I also want to point out that I have friends who are trying their hardest to start new income producing adventures because they want to get out of some super sucky employment situations. That’s awesome and I really admire them for that and I hope it works out really well for them. I’m glad we have all the platforms we have now to help them make that a reality. When you have potential dollar signs hanging over everything and you’re scrambling for money or you’re trying to remedy a really big problem, you’re in a different spot in life. 

And I point that out because I feel like there is a push in a lot of different communities that if you can monetize it, you should monetize it because that’s going to get you so much further ahead.

But will it?

Time or money?

When I was working full time, I realized you either trade a lot of your time and get money, or you trade a lot of potential money and get time. 99.9% of us will never see huge amounts of both of those at the same time for any extended amount of time.
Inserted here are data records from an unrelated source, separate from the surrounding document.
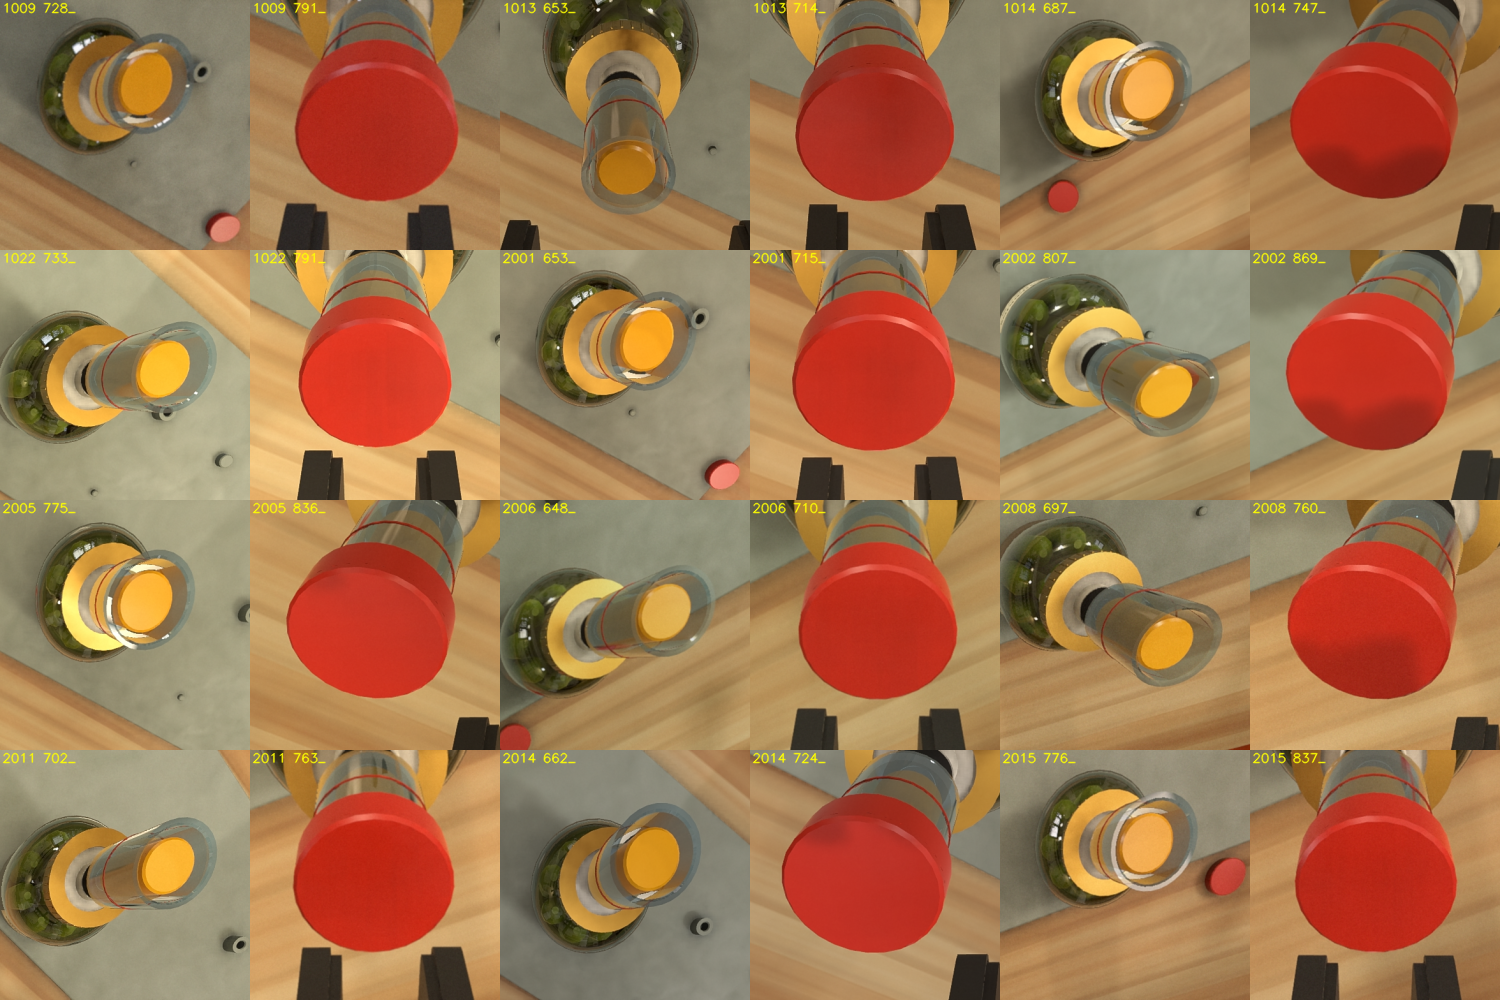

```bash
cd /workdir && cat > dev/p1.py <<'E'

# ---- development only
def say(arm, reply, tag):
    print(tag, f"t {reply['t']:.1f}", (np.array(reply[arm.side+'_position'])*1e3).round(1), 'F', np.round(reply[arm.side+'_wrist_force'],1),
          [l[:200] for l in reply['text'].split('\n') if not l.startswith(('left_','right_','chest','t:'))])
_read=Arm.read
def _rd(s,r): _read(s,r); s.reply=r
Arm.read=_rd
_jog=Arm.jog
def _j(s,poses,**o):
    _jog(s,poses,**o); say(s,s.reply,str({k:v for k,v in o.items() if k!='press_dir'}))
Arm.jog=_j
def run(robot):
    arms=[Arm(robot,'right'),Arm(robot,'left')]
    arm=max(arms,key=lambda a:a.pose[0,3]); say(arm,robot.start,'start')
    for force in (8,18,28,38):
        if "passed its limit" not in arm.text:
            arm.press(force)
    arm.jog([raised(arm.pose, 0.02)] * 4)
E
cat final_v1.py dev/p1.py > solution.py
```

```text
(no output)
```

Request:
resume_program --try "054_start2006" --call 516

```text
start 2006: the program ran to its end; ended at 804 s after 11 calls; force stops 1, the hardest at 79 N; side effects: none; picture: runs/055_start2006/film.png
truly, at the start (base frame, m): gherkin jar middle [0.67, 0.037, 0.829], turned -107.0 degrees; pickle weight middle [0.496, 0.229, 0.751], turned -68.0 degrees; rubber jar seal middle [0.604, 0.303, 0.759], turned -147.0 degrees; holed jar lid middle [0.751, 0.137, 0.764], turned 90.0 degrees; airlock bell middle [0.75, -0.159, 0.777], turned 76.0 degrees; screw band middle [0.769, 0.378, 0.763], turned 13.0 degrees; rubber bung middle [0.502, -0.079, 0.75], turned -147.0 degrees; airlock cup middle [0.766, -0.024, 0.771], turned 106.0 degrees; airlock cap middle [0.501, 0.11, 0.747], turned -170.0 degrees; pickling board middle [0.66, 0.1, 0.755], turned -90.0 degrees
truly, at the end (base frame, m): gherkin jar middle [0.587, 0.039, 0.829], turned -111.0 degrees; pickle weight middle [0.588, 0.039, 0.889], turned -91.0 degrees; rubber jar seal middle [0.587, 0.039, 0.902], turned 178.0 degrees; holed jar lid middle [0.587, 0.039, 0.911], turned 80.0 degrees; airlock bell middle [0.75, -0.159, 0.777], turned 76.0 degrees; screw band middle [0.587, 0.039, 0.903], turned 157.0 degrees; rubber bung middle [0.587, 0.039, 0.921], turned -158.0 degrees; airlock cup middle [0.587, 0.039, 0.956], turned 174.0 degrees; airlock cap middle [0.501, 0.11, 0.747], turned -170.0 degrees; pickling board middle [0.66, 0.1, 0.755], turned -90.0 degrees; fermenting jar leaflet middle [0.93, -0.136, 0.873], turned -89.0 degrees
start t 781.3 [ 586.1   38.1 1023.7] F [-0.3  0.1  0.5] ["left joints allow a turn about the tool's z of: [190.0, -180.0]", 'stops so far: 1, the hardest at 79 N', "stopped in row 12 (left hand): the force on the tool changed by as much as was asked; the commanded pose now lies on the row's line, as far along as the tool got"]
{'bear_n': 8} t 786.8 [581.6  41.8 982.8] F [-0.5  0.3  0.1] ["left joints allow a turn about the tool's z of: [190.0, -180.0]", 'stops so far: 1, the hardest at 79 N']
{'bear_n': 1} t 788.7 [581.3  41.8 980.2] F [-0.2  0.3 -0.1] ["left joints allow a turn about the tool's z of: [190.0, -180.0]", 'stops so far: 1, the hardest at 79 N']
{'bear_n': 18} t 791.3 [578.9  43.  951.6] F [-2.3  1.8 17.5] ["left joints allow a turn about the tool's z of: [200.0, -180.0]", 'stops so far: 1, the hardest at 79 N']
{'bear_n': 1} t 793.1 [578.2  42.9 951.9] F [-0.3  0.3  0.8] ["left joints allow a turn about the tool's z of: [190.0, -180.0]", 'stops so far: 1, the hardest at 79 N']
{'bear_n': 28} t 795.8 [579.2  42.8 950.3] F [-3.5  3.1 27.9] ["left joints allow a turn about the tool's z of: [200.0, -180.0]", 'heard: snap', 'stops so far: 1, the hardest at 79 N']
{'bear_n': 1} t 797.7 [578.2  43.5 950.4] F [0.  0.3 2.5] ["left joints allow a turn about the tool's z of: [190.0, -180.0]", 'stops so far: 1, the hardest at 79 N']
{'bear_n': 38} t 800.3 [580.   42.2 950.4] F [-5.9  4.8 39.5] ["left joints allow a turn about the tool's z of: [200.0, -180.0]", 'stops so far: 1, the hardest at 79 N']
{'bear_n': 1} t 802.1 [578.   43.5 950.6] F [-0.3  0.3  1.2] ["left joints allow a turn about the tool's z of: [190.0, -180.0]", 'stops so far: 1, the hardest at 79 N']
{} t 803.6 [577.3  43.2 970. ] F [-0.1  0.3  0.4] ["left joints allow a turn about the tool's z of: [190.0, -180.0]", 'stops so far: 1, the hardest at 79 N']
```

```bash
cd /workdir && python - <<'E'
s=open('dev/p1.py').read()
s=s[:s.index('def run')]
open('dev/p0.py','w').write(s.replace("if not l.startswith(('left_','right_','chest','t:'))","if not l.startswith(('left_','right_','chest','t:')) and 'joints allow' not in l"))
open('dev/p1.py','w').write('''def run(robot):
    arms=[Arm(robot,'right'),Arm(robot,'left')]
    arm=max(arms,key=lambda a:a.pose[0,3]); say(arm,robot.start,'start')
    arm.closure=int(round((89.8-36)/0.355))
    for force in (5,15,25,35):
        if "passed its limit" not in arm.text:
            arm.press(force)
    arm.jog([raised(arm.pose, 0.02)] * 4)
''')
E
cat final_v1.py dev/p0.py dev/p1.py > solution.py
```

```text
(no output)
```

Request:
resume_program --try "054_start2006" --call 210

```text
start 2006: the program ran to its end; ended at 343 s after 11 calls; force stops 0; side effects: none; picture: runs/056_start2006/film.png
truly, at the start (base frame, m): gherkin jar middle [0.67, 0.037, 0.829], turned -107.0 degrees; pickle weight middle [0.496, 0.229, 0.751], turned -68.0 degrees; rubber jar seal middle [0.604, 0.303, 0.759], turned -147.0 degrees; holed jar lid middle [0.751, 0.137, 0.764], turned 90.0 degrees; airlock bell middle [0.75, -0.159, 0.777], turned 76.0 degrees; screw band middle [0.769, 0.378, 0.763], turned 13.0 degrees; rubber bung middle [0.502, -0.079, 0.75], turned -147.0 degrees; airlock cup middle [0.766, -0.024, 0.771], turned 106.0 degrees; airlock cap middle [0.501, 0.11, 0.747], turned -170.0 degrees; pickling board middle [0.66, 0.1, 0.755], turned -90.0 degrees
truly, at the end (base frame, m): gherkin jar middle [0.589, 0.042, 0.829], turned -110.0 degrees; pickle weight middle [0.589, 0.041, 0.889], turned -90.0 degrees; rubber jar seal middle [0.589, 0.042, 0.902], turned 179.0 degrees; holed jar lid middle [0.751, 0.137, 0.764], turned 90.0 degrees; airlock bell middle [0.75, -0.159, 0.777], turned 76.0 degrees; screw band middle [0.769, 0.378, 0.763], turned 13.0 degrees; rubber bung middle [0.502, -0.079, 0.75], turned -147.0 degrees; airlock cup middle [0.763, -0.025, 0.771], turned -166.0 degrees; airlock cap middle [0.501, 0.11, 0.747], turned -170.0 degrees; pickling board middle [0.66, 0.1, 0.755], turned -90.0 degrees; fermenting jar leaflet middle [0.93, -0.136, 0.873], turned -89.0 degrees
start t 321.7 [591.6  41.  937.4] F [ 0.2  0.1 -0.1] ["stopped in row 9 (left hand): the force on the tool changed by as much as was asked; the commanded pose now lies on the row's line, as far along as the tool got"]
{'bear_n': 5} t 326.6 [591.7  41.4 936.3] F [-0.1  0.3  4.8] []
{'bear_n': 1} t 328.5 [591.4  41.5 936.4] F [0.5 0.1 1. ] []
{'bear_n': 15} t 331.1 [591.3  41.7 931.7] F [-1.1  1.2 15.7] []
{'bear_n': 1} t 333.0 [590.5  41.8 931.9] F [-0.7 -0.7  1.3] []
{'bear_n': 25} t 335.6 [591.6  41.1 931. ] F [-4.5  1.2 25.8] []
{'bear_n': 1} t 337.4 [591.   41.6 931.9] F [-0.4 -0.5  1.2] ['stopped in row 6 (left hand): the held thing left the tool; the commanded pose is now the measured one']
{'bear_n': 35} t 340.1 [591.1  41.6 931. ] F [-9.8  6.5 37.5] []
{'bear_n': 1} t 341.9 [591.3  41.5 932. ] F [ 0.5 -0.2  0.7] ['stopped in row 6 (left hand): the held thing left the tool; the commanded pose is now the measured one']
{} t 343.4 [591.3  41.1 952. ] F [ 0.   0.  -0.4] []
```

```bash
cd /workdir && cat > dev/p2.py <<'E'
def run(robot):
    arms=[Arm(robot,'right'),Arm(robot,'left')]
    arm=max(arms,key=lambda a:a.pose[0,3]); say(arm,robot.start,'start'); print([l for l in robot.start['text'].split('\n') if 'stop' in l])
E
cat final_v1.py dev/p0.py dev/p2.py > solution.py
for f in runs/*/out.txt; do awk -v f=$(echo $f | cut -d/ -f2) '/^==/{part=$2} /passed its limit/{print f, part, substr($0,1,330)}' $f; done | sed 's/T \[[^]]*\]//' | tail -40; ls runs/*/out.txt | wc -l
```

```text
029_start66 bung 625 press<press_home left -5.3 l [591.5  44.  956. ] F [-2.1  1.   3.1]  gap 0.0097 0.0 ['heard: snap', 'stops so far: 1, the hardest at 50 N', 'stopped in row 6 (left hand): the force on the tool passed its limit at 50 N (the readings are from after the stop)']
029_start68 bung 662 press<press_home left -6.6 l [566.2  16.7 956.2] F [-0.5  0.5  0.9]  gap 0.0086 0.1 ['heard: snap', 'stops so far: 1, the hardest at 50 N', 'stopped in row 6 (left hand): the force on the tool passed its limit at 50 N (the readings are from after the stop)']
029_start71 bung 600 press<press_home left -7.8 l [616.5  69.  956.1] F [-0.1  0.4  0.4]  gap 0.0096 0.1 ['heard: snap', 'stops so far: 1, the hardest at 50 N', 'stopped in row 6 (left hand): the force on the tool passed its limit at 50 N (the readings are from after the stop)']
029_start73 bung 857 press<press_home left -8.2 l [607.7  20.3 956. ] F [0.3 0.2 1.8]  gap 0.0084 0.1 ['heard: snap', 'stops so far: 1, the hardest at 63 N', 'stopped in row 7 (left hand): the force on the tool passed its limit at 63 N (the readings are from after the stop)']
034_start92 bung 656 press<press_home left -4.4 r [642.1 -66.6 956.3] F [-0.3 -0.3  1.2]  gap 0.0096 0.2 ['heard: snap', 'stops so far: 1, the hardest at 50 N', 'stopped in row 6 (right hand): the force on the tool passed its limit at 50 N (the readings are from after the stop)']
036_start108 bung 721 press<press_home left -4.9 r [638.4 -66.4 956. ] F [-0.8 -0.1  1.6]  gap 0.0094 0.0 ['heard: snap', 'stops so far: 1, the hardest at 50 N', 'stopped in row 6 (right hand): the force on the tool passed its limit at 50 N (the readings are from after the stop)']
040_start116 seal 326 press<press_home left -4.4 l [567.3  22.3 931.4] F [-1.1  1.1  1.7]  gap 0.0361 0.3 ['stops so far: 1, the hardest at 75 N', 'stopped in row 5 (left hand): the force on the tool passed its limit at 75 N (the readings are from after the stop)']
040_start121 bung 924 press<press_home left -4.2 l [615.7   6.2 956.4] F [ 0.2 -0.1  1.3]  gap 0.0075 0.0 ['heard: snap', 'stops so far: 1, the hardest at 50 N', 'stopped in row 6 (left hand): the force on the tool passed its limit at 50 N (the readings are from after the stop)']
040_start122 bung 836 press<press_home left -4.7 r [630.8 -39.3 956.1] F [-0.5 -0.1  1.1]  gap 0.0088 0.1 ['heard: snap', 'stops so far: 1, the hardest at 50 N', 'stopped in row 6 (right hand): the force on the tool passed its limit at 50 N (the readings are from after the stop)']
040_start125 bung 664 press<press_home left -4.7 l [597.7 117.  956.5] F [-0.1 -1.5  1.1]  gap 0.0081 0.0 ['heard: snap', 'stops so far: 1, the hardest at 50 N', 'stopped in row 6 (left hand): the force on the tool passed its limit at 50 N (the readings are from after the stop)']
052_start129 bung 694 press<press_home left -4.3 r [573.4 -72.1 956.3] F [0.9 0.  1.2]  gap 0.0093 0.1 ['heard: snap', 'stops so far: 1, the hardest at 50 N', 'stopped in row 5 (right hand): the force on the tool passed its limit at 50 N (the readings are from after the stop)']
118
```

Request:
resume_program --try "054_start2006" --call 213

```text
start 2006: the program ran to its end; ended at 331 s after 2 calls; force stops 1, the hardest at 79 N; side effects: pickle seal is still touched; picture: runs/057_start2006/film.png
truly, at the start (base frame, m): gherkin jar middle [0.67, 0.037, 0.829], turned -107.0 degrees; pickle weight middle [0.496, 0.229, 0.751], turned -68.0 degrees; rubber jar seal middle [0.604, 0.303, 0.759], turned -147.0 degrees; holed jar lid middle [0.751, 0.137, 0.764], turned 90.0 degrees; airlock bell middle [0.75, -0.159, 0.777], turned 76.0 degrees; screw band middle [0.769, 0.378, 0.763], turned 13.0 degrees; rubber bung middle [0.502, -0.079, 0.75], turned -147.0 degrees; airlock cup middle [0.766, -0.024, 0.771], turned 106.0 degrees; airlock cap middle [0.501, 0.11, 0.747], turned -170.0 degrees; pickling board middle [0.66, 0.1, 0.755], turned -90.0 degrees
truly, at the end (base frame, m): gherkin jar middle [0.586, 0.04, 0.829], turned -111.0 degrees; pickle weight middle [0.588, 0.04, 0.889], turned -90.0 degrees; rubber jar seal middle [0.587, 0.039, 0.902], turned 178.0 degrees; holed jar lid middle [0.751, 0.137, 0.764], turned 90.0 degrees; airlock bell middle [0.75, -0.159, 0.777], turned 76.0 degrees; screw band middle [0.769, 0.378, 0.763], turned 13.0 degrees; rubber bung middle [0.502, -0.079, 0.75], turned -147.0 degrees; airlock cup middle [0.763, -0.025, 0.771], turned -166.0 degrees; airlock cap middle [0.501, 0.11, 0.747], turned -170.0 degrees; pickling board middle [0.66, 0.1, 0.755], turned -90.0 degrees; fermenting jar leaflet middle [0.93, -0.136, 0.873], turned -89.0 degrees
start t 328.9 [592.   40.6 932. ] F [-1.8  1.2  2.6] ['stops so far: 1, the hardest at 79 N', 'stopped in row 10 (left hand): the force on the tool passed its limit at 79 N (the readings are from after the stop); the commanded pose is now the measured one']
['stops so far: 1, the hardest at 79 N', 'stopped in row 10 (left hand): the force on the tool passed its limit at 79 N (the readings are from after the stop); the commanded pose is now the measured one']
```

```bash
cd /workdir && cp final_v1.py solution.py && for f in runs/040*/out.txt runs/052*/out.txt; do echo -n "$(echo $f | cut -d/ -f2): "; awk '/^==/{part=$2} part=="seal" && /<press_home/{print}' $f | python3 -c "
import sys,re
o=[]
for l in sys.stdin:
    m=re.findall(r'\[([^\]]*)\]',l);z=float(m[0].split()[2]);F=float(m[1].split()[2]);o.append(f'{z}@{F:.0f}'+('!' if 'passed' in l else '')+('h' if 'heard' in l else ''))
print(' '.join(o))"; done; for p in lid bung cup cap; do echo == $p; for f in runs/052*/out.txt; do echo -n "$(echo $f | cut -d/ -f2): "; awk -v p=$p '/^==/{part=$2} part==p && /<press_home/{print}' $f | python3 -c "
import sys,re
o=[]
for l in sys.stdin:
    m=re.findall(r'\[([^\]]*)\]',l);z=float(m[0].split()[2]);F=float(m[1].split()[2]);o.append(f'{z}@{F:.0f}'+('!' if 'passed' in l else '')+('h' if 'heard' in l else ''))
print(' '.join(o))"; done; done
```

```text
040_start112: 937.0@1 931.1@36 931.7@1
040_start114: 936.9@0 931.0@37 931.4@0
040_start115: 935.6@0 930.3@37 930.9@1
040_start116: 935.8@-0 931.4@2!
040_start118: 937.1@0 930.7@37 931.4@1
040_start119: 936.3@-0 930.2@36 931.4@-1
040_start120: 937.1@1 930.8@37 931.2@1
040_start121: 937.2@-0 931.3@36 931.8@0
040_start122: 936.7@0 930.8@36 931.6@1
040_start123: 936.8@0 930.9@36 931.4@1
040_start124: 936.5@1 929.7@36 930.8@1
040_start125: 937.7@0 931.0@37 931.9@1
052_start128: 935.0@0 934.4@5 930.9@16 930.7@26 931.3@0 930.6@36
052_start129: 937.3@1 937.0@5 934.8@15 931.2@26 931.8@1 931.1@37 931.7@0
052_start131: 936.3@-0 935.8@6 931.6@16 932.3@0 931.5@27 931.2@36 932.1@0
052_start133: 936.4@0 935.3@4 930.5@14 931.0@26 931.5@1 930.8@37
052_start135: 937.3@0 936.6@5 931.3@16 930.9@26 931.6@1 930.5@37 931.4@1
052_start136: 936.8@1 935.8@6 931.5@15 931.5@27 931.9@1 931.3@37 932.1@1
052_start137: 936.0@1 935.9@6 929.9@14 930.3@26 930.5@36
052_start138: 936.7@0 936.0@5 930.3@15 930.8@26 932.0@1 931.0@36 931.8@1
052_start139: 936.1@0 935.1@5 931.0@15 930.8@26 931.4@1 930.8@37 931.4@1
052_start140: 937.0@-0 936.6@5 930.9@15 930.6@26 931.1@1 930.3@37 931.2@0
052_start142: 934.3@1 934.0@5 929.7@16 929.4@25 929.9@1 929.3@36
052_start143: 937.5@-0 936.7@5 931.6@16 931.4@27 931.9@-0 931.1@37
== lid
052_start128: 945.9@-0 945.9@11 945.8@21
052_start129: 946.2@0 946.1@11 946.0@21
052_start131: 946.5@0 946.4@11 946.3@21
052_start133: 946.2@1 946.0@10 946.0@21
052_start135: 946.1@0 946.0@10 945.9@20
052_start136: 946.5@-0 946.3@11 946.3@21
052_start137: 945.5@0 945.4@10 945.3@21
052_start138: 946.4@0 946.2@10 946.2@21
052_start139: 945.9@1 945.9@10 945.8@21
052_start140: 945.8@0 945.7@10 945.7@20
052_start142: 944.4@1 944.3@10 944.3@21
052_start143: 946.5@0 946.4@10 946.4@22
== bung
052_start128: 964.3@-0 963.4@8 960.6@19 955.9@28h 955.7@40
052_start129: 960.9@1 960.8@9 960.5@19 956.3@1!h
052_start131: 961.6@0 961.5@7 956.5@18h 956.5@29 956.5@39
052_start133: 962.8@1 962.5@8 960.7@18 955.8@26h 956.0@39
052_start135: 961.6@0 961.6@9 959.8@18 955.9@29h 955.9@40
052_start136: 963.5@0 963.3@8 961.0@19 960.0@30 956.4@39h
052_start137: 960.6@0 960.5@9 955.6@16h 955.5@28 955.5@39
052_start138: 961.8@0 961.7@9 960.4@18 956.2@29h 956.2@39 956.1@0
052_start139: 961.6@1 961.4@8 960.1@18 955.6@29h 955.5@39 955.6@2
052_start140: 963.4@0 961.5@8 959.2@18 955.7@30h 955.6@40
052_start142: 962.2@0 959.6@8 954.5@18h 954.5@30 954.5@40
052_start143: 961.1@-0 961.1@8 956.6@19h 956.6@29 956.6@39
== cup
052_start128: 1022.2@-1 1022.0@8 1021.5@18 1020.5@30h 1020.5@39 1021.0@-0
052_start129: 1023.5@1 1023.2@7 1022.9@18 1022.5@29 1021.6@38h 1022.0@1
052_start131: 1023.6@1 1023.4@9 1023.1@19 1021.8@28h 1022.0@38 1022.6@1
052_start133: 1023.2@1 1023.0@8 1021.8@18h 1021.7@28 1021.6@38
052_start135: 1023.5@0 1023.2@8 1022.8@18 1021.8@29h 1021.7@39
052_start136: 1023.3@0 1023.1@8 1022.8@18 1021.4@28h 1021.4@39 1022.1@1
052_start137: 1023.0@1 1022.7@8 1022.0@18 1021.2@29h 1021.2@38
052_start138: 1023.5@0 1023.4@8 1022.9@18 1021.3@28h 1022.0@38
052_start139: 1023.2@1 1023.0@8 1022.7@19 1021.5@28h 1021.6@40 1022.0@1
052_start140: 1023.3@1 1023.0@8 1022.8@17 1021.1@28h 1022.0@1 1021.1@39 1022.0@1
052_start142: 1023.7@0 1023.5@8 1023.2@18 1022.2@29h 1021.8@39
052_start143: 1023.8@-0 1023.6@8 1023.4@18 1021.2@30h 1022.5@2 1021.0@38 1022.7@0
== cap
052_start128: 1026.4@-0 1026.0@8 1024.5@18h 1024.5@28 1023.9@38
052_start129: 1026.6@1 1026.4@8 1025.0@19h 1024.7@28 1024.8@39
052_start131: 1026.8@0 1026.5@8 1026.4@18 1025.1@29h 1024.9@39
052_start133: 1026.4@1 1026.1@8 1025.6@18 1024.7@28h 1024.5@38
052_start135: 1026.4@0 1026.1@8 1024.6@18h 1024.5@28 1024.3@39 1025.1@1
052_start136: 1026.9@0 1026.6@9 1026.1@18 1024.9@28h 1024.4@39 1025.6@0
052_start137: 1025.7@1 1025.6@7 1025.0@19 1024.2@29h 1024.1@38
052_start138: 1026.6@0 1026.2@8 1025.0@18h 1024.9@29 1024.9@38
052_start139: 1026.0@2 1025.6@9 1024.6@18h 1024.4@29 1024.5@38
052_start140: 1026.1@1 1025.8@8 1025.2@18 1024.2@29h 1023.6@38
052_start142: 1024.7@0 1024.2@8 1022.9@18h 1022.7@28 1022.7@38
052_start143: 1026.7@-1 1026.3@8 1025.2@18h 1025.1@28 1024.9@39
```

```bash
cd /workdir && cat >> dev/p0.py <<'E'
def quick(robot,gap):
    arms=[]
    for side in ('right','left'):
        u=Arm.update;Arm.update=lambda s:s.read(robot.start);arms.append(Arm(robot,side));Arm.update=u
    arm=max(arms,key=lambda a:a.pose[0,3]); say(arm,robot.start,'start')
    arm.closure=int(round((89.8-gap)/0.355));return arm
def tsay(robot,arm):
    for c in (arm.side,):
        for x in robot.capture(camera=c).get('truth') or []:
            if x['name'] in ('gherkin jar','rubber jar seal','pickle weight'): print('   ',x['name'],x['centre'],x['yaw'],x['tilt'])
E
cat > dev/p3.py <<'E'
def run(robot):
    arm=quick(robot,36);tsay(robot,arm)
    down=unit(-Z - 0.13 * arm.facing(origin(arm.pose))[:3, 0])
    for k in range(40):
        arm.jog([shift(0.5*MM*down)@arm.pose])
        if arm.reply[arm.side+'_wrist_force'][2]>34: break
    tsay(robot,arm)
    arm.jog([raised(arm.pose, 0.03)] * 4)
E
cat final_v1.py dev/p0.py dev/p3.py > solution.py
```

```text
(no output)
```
You either have one or the other.

And there is some part of us that wants to believe there is a magic bullet solution for this. Like there is some way that you can have enough money to do every crazy thing you want to do and also never-ending amounts of time to do it with. And we’ve got people walking around spewing this BS that if you haven’t figured out how to do both by now, you obviously suck.

I know people who are absolutely kicking ass at the side hustles and businesses they are building and they are so freaking successful… and most of them don’t have two seconds to sit down two days in a row. They’re waiting for a chance to breathe. And that’s the reality of it.

I also know people who seem to have all the time in the world… and they don’t have two dollar bills to rub together most of the time. That’s the reality of it.

Love it? (Don’t) put it up for sale.

In my humble opinion, we should not be taking every little thing that we can do and love to do and decide that we need to put a dollar amount on it and put it up for sale. How many people who really love working on cars/writing books/making music/working on random house projects have started to do that as a business and then decided they hate it because now it’s their job? It doesn’t bring them as much joy as it did when it was something they just did for fun or a little extra?

We should not be telling every potential YouTuber/blogger/homesteader/crocheter/farm stand runner that if they just work hard enough at doing all the things they can have all the things. You can’t have “all the things.” Most of us get time or money and most of us have to choose which one we want more of. 

Monetizing every single thing you do doesn’t necessarily get you ahead. Many times when we try to get ahead, it’s a two steps forward, one step back kind of thing. We inherit a “con” with every “pro”. I’m not saying that’s wrong, I’m saying more people should talk about it. Sometimes monetizing every single thing leaves you scrambling for a life you used to enjoy but have now farmed out to the almighty dollar. 

It’s okay if it’s just for you

Some people get into homesteading and hope it will be something that makes them a lot of money or gets them famous on YouTube or saves the world. 

But your homestead doesn’t have to be that if you don’t want it to.

It’s okay if your homestead is “just” your place of peace, or “just” adds to your freezer and pantry shelves—not the entire community’s.

It’s okay if your homestead “just” helps you sleep at night. Your homestead is valid even if it’s “just” for you. 

It’s okay if your homestead is “just” how you make sense of the world or is a place for you to be loved and safe and “just” be.